As we have deployed our testnet, and we expect the need to autoscale the agents, key generation is going to be an important workload, as it delay the scaling up process. Remember even if we pass in a recovery code, the keys must still be generated and this still takes time.

Furthermore we want to get #168 done before going to mainnet, because at that point users will be using our system, and we don't want to get stuck on legacy RSA.

[CMCDragonkai]

@tegefaulkes @emmacasolin

[tegefaulkes]

It's possible to override the number of workers that the generateKeyPair src/keys/utils.ts:64 uses. We can provide workers: 1 as part of the options.

[CMCDragonkai]

The node-forge has its own workers implementation it doesn't actually use WorkerManager. We are looking into refactoring WorkerManager with respect to the Queue and Scheduler implementation in #329. And replacing the crypto is important for our (second, our first one was back in around Jan - Mar 2021 which failed) beta launch, because we want users to be using #168.

So this is good opportunity to take advantage of some intersectionality between crypto, workers, and task abstraction.

[CMCDragonkai]

Note that 16.17 has proper support for ed25519:

Current latest 22.05 is still 16.16.

Will require going to unstable if we want 16.17's version of ed25519.

[CMCDragonkai]

The commit that introduced 16.17 into nodejs is 6e2536f1b09863e984f0479ea4b162e4fe86493d.
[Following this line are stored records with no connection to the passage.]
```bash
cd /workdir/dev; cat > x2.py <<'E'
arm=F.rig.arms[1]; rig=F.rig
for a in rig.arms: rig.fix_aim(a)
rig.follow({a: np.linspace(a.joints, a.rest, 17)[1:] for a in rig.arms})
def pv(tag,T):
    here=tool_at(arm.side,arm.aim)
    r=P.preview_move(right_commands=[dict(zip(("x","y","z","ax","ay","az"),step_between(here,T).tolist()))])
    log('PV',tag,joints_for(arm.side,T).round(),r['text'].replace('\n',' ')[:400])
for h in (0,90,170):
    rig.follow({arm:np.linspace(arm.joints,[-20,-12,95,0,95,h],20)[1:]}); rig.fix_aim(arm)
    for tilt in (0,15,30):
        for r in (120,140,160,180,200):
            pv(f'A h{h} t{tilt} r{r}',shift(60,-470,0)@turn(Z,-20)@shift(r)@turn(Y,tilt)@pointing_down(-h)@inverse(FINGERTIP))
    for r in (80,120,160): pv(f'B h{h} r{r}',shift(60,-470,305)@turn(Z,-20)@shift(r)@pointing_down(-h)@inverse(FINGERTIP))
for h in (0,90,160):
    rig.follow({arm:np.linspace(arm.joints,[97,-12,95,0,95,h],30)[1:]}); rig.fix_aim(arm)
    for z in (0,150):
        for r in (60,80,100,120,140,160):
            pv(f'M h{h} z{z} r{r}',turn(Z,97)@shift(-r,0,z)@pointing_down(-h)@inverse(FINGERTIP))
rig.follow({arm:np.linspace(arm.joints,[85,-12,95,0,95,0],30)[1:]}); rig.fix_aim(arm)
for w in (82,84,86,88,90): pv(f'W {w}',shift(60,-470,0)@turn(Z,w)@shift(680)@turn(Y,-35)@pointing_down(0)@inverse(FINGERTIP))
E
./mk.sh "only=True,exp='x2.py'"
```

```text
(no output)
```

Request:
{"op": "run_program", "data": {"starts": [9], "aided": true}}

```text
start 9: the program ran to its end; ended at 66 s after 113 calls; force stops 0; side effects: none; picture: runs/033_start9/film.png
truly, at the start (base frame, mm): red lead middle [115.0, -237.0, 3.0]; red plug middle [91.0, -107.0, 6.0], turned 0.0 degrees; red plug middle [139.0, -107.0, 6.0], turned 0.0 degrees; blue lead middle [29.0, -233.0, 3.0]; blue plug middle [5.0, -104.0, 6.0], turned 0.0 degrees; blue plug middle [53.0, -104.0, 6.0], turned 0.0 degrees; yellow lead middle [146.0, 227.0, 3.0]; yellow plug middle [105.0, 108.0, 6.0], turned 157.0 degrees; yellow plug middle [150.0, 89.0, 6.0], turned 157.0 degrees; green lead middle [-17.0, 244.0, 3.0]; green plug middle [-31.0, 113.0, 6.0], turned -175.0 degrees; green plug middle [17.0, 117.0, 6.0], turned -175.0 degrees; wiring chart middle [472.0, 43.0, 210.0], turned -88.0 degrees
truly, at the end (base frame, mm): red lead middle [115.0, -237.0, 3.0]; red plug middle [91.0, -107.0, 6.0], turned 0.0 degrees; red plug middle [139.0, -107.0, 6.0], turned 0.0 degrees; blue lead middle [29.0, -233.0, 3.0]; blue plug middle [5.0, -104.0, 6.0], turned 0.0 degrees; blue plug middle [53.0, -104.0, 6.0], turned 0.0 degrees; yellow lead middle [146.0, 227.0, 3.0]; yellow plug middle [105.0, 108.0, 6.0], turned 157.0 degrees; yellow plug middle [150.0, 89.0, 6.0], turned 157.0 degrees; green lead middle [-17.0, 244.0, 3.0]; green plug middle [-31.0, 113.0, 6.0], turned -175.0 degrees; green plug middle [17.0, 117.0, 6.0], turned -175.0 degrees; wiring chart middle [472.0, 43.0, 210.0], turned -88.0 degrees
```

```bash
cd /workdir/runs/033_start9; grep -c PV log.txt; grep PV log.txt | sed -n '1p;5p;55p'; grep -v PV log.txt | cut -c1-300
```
To use it, one must use nodejs-16_x as nodejs will be 18.9.0 which may have some major differences.

I'm going to try the latest master commit and see how we go. This will impact all of the nix-derived dependencies.

[CMCDragonkai]

There is 7 points remaining for this epic (since they had work done already).

• Replace node-forge RSA Keypair With ed25519/x25519 Keypair #168 - 2 points
• Password decrypt the --root-key-file #433 - 1 point
• Slice out KeyManager into 2 parts: KeyRing, CertificateManager #472 - 4 points

[CMCDragonkai]

The benchmark results in #446 means that we do need webcrypto and due to iOS issues, we cannot use wasm. So we have moved to libsodium instead, and the benchmarks show that libsodium is 10x to 50x faster than webcrypto.

We are also going with native Buffer, and future usage will just use the Buffer polyfill.

There remains 2 uses of webcrypto:

1. bip39 recovery code
2. x509 signing

The first can be replaced with our own KDF mechanism. In that sense, we would no longer use bip39.

The second is a bit more difficult, it may be easier to create a webcrypto shim backed off libsodium and only for ed25519 signing.